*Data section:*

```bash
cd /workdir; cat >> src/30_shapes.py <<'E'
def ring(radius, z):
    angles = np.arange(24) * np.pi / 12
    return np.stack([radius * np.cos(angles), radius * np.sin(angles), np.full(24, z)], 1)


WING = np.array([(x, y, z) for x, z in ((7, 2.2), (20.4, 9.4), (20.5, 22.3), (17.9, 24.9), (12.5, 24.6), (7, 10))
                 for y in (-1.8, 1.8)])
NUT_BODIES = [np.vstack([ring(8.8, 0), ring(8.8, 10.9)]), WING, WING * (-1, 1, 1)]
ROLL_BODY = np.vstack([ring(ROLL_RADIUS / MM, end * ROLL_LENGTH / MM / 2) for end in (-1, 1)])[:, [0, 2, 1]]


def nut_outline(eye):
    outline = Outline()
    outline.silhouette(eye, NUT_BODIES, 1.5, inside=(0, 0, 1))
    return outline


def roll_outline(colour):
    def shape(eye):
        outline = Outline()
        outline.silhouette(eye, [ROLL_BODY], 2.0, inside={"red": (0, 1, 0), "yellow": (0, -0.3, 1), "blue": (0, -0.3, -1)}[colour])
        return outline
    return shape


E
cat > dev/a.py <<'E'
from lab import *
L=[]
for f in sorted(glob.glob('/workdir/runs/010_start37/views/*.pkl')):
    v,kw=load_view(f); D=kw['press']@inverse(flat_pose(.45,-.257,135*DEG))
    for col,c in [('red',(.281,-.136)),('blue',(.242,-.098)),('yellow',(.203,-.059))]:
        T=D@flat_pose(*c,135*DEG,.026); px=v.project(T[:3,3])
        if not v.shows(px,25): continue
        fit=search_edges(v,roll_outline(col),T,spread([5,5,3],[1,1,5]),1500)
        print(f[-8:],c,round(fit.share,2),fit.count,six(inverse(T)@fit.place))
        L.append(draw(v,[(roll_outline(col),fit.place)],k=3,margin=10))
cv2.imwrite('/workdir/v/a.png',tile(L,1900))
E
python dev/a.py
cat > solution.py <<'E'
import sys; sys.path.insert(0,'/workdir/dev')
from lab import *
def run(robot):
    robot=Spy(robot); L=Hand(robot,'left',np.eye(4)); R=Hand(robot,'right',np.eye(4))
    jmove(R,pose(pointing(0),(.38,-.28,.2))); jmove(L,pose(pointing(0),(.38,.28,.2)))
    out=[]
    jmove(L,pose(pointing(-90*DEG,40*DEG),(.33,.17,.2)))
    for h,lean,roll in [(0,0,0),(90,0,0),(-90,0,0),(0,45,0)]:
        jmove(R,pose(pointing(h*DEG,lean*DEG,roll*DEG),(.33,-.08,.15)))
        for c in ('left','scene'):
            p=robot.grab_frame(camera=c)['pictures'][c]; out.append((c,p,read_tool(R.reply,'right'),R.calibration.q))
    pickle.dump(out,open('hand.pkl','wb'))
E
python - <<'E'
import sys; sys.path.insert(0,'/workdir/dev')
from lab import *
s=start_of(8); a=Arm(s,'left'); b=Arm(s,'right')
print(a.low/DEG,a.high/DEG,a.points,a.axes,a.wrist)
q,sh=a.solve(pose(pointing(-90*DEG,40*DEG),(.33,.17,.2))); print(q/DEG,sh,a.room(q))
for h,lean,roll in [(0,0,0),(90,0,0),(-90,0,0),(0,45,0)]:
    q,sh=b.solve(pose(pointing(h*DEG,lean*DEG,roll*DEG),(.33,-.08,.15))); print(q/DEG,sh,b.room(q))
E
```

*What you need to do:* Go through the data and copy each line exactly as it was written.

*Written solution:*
```bash
cd /workdir; cat >> src/30_shapes.py <<'E'
def ring(radius, z):
    angles = np.arange(24) * np.pi / 12
    return np.stack([radius * np.cos(angles), radius * np.sin(angles), np.full(24, z)], 1)


WING = np.array([(x, y, z) for x, z in ((7, 2.2), (20.4, 9.4), (20.5, 22.3), (17.9, 24.9), (12.5, 24.6), (7, 10))
                 for y in (-1.8, 1.8)])
NUT_BODIES = [np.vstack([ring(8.8, 0), ring(8.8, 10.9)]), WING, WING * (-1, 1, 1)]
ROLL_BODY = np.vstack([ring(ROLL_RADIUS / MM, end * ROLL_LENGTH / MM / 2) for end in (-1, 1)])[:, [0, 2, 1]]


def nut_outline(eye):
    outline = Outline()
    outline.silhouette(eye, NUT_BODIES, 1.5, inside=(0, 0, 1))
    return outline


def roll_outline(colour):
    def shape(eye):
        outline = Outline()
        outline.silhouette(eye, [ROLL_BODY], 2.0, inside={"red": (0, 1, 0), "yellow": (0, -0.3, 1), "blue": (0, -0.3, -1)}[colour])
        return outline
    return shape


E
cat > dev/a.py <<'E'
from lab import *
L=[]
for f in sorted(glob.glob('/workdir/runs/010_start37/views/*.pkl')):
    v,kw=load_view(f); D=kw['press']@inverse(flat_pose(.45,-.257,135*DEG))
    for col,c in [('red',(.281,-.136)),('blue',(.242,-.098)),('yellow',(.203,-.059))]:
        T=D@flat_pose(*c,135*DEG,.026); px=v.project(T[:3,3])
        if not v.shows(px,25): continue
        fit=search_edges(v,roll_outline(col),T,spread([5,5,3],[1,1,5]),1500)
        print(f[-8:],c,round(fit.share,2),fit.count,six(inverse(T)@fit.place))
        L.append(draw(v,[(roll_outline(col),fit.place)],k=3,margin=10))
cv2.imwrite('/workdir/v/a.png',tile(L,1900))
E
python dev/a.py
cat > solution.py <<'E'
import sys; sys.path.insert(0,'/workdir/dev')
from lab import *
def run(robot):
    robot=Spy(robot); L=Hand(robot,'left',np.eye(4)); R=Hand(robot,'right',np.eye(4))
    jmove(R,pose(pointing(0),(.38,-.28,.2))); jmove(L,pose(pointing(0),(.38,.28,.2)))
    out=[]
    jmove(L,pose(pointing(-90*DEG,40*DEG),(.33,.17,.2)))
    for h,lean,roll in [(0,0,0),(90,0,0),(-90,0,0),(0,45,0)]:
        jmove(R,pose(pointing(h*DEG,lean*DEG,roll*DEG),(.33,-.08,.15)))
        for c in ('left','scene'):
            p=robot.grab_frame(camera=c)['pictures'][c]; out.append((c,p,read_tool(R.reply,'right'),R.calibration.q))
    pickle.dump(out,open('hand.pkl','wb'))
E
python - <<'E'
import sys; sys.path.insert(0,'/workdir/dev')
from lab import *
s=start_of(8); a=Arm(s,'left'); b=Arm(s,'right')
print(a.low/DEG,a.high/DEG,a.points,a.axes,a.wrist)
q,sh=a.solve(pose(pointing(-90*DEG,40*DEG),(.33,.17,.2))); print(q/DEG,sh,a.room(q))
for h,lean,roll in [(0,0,0),(90,0,0),(-90,0,0),(0,45,0)]:
    q,sh=b.solve(pose(pointing(h*DEG,lean*DEG,roll*DEG),(.33,-.08,.15))); print(q/DEG,sh,b.room(q))
E
```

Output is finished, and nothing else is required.